- Born: Mzwandile Bala 15 February 1975 (age 51) Uitenhage, Eastern Cape, South Africa
- Genres: Kwaito, Gospel
- Occupations: Rapper, singer, actor
- Years active: 1997–present
- Member of: The Bala Brothers; TKZee;

= Zwai Bala =

South African musician (born 1975)

Mzwandile Bala (known by his stage name Zwai Bala; born 15 February 1975) is a South African kwaito and gospel musician.

==Education==

Bala studied at the Drakensberg Boys' Choir School, near Winterton, KwaZulu-Natal, and matriculated at St Stithians College in 1994. He then pursued an online Master's Certificate in Orchestration for Film and Television at Berklee College of Music in Boston. He came to public attention in 1997 as a member of the kwaito group TKZee.

==Career==

When he was 11 years old, he entered The Shell Road to Fame talent show and reached the semi-finals. Together with school friends Kabelo Mabalane and Tokollo 'Magesh' Tshabalala, he formed kwaito group TKZee. TKZee released their singles "Take It Eezy", holiday hit "Phalafala" and their top-selling "Shibobo", which featured South Africa national football team player Benni McCarthy. Later, Bala began a solo musical career.

As a music director and producer, Bala has worked on musicals featuring Ali Campbell of UB40, produced Grace from the two-time Grammy award-winning Soweto Gospel Choir, and has been the featured soloist at the Classical FM–Lexus Soiree at the Sandton Intercontinental.

He was a celebrity contestant on the first season of the SABC 2 reality competition Strictly Come Dancing in 2006, partnered with professional ballroom dancer Kego Motshabi.
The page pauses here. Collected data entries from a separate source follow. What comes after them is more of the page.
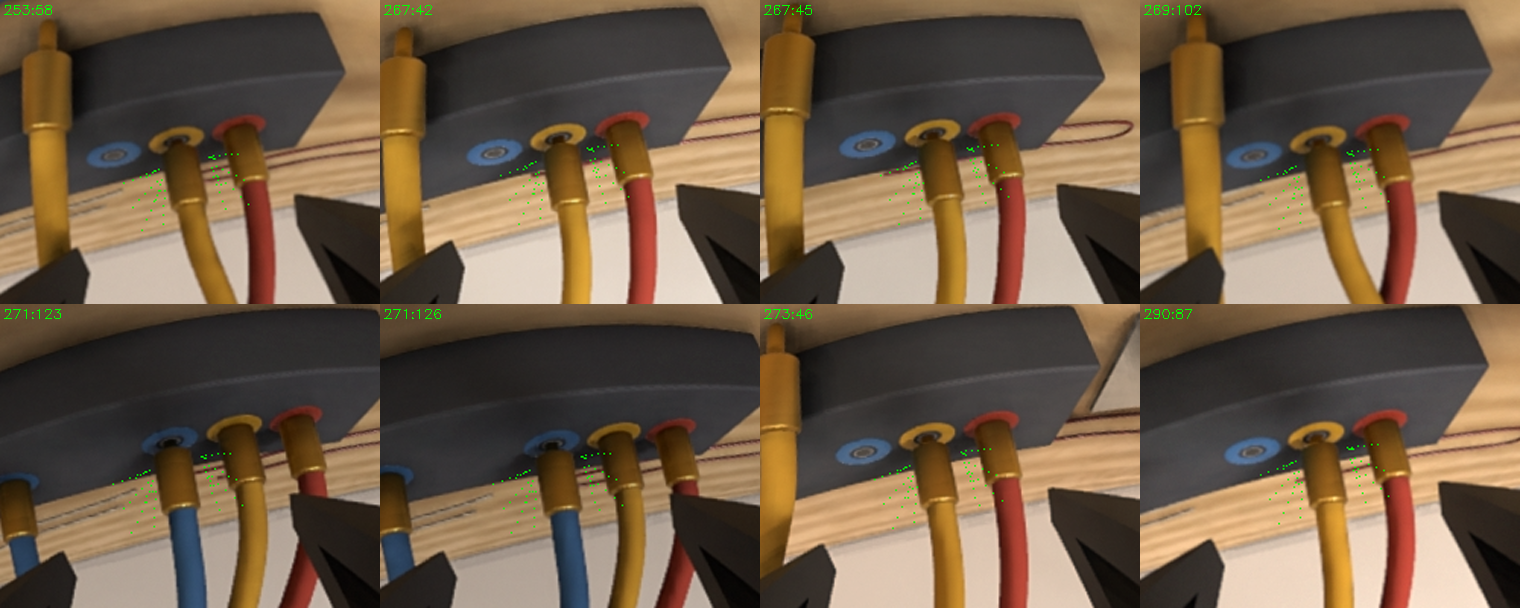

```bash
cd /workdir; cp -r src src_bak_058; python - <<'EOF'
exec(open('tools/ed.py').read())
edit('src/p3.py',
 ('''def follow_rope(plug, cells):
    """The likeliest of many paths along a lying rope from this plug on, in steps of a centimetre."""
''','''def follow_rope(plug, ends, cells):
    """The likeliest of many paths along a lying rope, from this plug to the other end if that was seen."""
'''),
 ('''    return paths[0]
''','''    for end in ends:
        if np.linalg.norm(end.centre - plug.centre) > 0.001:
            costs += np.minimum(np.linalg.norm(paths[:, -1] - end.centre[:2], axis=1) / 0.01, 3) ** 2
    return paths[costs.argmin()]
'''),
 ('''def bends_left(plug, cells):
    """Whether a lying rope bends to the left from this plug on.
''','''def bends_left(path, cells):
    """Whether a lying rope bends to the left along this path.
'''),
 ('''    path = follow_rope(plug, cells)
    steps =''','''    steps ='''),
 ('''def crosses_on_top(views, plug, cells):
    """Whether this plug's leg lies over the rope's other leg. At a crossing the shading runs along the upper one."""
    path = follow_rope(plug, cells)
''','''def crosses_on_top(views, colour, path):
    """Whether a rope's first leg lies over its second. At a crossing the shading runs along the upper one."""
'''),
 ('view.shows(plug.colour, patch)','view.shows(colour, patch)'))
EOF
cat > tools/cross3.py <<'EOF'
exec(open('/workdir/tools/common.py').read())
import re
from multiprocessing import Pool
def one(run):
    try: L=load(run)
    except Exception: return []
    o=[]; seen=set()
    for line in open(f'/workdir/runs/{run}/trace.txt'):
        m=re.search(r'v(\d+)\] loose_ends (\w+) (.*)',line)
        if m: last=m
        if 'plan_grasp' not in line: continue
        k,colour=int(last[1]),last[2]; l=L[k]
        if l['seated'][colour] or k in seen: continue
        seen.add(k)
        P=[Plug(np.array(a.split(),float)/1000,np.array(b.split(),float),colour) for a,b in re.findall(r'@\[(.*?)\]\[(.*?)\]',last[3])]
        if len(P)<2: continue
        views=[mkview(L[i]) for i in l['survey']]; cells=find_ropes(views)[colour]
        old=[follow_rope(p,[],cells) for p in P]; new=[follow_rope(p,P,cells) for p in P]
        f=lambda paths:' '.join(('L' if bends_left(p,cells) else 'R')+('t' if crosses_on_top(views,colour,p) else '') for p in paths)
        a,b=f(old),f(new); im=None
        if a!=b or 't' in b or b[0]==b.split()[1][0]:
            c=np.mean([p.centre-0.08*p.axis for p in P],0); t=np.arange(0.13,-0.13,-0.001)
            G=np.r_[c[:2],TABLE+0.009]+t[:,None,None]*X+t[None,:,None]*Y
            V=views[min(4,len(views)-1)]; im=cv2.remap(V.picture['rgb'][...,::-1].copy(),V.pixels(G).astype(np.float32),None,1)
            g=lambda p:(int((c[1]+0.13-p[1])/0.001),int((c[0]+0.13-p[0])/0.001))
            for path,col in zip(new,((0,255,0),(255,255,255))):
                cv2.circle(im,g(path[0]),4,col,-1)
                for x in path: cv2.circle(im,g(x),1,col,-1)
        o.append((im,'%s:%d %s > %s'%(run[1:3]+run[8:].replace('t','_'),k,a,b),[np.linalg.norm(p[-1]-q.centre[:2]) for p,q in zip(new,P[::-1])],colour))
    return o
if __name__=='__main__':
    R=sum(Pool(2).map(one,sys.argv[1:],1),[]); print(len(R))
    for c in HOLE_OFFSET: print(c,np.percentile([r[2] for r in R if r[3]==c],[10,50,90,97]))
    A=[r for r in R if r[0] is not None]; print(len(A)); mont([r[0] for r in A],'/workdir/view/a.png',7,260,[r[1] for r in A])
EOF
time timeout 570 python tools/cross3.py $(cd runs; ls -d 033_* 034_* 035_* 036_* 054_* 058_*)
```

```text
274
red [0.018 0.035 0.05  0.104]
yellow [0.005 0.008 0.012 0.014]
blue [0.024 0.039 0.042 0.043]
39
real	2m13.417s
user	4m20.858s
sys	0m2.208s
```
The pair finished third.

==Songs==
Bala's recorded music include:
- Ndize
- Umlilo-Masibase
- All I Do
- Black 'N Proud
- Ndiredi
- Moody's Mood For Love
- Nozamile
- Vuk'uzenzele
- Play That Music
- Kuyasa
- Ikhaya
- Bash'abafana
- Tino Tino
- Folkfanse-My Heritage
- Hand Prints
- Circle of Life
- Solo
- Soccer
- Gux Duo
- Niceland-Guguletu
- Everyone Can Drum
- Noble Peace
- Noyana

==Television==

His television appearances include:
- All You Need Is Love – Season 2 – Host
- Clash of the Choirs South Africa – Season 1 – Choir Master
- Clash of the Choirs South Africa – Season 3 – Guest Judge
- Popstars – Season 2, 3 and 4 – Judge
- Pump Up The Volume – Season 1 – Judge
- Red Cake – Not the Cooking Show – Season 1 – Houseband leader

==Awards==

In 2002 he received a South African Music Award (SAMA) for his single "Lifted" and in 2019 he, along with fellow TKZee members Kabelo Mabalane and Tokollo Tshabalala, received a SAMA award for Lifetime Achievement.